On 08 Aug 2012, at 23:00, John Mikes wrote:
Bruno,
your reply is appreciable (I donot use the pun: remarkable and write
'remarks' to it);
On Wed, Aug 8, 2012 at 1:06 PM, Bruno Marchal <marc...@ulb.ac.be>
wrote:
On 08 Aug 2012, at 00:18, John Mikes wrote:
Dear Bruno,
congrats to yur interjected question: "What does not exist then?"
It is cute.
If I really HAVE to reply: "The R e s t of the world". And if you
insist to spell it out, you just 'create' it. <G>
<G>
I appreciate your mostly agreeing words, one question though:
how can a machine (Loebian?) be curious? or unsatisfied?
Universal machine are confronted with many problems. Avoiding
looping, avoiding crashing, avoiding inconsistencies, avoiding
incorrectness. They have duties: adding themselves and multiplying
themselves, with all the relative troubles that result from the
impossible "simple" merging of the addition and multiplcations laws
(with the numbers: I could have taken abstraction and application
with the lambda terms instead).
The Löbian machine knows that she is universal, and so can grasp the
preceding paragraph, and get in that way even much more questions,
and she can discover even more sharply her abyssal ignorance.
Löbianity is the step where the universal machine knows that
whatever she could know more, that will only make her more ignorant
with respect to the unknown. Yet, the machine at that stage can also
intuit more and more the reason and necessity of that ignorance, and
with comp, study the approximate mathematical description of parts
of it.
JM: looks to me that Univ. Mach. is a fictional charater like Alice
in Wunderland, equipped with whatever you need to make it work. Like
(my) infinite complexity.
The difference is that once you agree on addition and multiplication,
you can prove the existence of universal machine, and you can bet that
you can implement them in the physical reality, as our concrete
physical personal computer, and cells, brain etc, illustrate.
somebody suggested to say 'organism' au lieu de machine, but it is
not a fair transformation.
OK.
Finally I am too ignorant to appreciate 'ontological' in my
worldview: in an everything that constantly changes it is hard to
see 'being' vs. 'becoming'.
But how can "everything" change? You can only change relatively to
something else.---
I think that change is an experience from inside. It follows, I
think, from the hypothesis that we might survive through a computer
emulation (my working hypothesis).
The everything is the being, and the change, or the becoming, or the
creation and the annihilation, is how the everything looks from
inside, in amnesic state with respect of the "everything" somehow.
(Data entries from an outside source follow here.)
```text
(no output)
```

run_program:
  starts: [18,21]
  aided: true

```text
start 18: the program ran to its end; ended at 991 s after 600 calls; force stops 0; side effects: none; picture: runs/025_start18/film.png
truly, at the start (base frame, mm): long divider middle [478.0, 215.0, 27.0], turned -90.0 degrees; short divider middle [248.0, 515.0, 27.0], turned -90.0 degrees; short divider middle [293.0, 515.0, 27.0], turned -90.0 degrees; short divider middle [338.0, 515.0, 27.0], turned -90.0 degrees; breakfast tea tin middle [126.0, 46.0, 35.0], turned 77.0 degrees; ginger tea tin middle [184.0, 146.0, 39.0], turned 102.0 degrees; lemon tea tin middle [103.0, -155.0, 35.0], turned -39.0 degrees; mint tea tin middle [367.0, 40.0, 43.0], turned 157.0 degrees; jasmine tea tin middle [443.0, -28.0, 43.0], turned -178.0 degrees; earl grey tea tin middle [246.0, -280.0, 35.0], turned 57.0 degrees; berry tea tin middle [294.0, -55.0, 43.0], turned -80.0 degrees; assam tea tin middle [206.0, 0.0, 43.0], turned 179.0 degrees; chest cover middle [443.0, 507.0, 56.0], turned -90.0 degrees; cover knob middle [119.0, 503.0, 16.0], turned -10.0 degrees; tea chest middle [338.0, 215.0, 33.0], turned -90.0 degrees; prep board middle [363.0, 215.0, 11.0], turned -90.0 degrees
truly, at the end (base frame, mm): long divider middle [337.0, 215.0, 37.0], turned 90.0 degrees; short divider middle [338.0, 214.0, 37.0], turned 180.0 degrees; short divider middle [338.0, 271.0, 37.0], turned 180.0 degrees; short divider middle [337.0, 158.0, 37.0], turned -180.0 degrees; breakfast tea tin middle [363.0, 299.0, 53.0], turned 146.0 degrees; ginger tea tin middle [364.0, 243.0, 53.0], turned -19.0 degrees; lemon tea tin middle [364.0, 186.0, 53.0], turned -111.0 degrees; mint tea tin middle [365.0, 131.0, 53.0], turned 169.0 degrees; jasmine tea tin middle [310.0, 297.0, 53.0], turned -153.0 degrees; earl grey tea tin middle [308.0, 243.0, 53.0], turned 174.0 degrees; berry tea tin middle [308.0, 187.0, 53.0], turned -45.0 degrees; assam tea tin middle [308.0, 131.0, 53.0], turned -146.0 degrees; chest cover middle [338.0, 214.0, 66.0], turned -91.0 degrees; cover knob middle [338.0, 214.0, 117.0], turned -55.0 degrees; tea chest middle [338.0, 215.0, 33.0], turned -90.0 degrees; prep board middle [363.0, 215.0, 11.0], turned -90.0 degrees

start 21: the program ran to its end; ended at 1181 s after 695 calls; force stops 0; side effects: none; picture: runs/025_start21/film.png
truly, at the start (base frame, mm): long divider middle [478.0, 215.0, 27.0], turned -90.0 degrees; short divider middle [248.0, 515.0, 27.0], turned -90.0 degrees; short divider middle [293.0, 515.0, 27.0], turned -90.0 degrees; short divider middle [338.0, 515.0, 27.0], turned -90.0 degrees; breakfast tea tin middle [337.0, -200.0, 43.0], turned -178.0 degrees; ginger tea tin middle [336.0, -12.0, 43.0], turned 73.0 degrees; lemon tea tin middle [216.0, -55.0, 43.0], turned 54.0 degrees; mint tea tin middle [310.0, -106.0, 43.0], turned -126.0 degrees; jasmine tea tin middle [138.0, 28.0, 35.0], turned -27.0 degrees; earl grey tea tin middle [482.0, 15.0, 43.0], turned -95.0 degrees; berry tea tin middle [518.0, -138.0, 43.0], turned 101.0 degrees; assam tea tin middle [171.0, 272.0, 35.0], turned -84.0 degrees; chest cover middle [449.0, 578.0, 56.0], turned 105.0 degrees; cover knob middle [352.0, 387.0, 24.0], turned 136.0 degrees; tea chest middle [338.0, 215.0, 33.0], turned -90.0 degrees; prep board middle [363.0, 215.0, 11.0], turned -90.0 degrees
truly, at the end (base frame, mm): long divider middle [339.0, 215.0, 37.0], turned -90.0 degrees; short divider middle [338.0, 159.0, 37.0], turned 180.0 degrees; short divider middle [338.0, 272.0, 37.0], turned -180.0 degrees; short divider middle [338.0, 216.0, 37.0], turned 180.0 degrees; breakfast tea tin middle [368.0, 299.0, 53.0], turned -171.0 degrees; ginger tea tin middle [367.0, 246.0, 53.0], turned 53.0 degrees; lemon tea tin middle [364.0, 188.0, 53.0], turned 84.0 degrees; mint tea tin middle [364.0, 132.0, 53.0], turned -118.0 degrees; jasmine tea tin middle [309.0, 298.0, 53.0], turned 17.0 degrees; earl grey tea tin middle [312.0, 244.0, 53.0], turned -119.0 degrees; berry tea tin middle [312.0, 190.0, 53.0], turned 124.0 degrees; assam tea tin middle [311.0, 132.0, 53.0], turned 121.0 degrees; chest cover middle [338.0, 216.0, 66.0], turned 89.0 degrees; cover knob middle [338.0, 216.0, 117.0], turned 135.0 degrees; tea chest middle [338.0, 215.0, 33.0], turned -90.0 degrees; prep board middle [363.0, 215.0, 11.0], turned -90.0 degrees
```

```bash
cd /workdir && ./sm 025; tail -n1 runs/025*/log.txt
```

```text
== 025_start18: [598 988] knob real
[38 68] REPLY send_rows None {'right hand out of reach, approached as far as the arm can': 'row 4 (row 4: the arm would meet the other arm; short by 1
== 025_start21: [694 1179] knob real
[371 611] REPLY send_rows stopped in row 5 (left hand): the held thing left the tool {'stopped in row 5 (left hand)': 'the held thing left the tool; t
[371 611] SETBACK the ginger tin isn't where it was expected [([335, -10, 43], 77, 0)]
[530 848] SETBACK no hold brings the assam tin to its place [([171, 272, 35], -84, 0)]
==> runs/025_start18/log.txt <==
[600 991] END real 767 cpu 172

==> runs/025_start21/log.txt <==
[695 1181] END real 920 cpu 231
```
Universal machine are not necessarily just curious, they can be
anxious too. They want to know if there is a pilot in the plane and
a ground under their foot.
And then there is nothing a universal machine can't be more in love
than ... another universal machine. And then the tendency to
reproduce and multiply, in many directions, that they inherit from
the numbers and which leads to even more complexity and life, I
would say.
The arithmetical reality is full of life, populated by many sorts of
universal numbers, with many possible sort of relations, and this
put a sort of mess in the antic Platonia, and leads to transfinite
unboundable complexity indeed.
Bruno
JM: intriguing idea about the 'change', indeed. I feel English
semantics in it (French is even worse: changer is really
"from..into") - what I understand as my non-Anglo 'change' is a
constant alteration of observables, some would put into the meaning
of 'life' or 'creation'.
But observable is an internal notion. Nobody can observe the
"Universe", by definition of "Universe".
From "inside"? a loose cannon: if I am observing something from
'outside of it' I still can see it change.
Relatively to what?
You may argue that I am still within a larger 'inside'.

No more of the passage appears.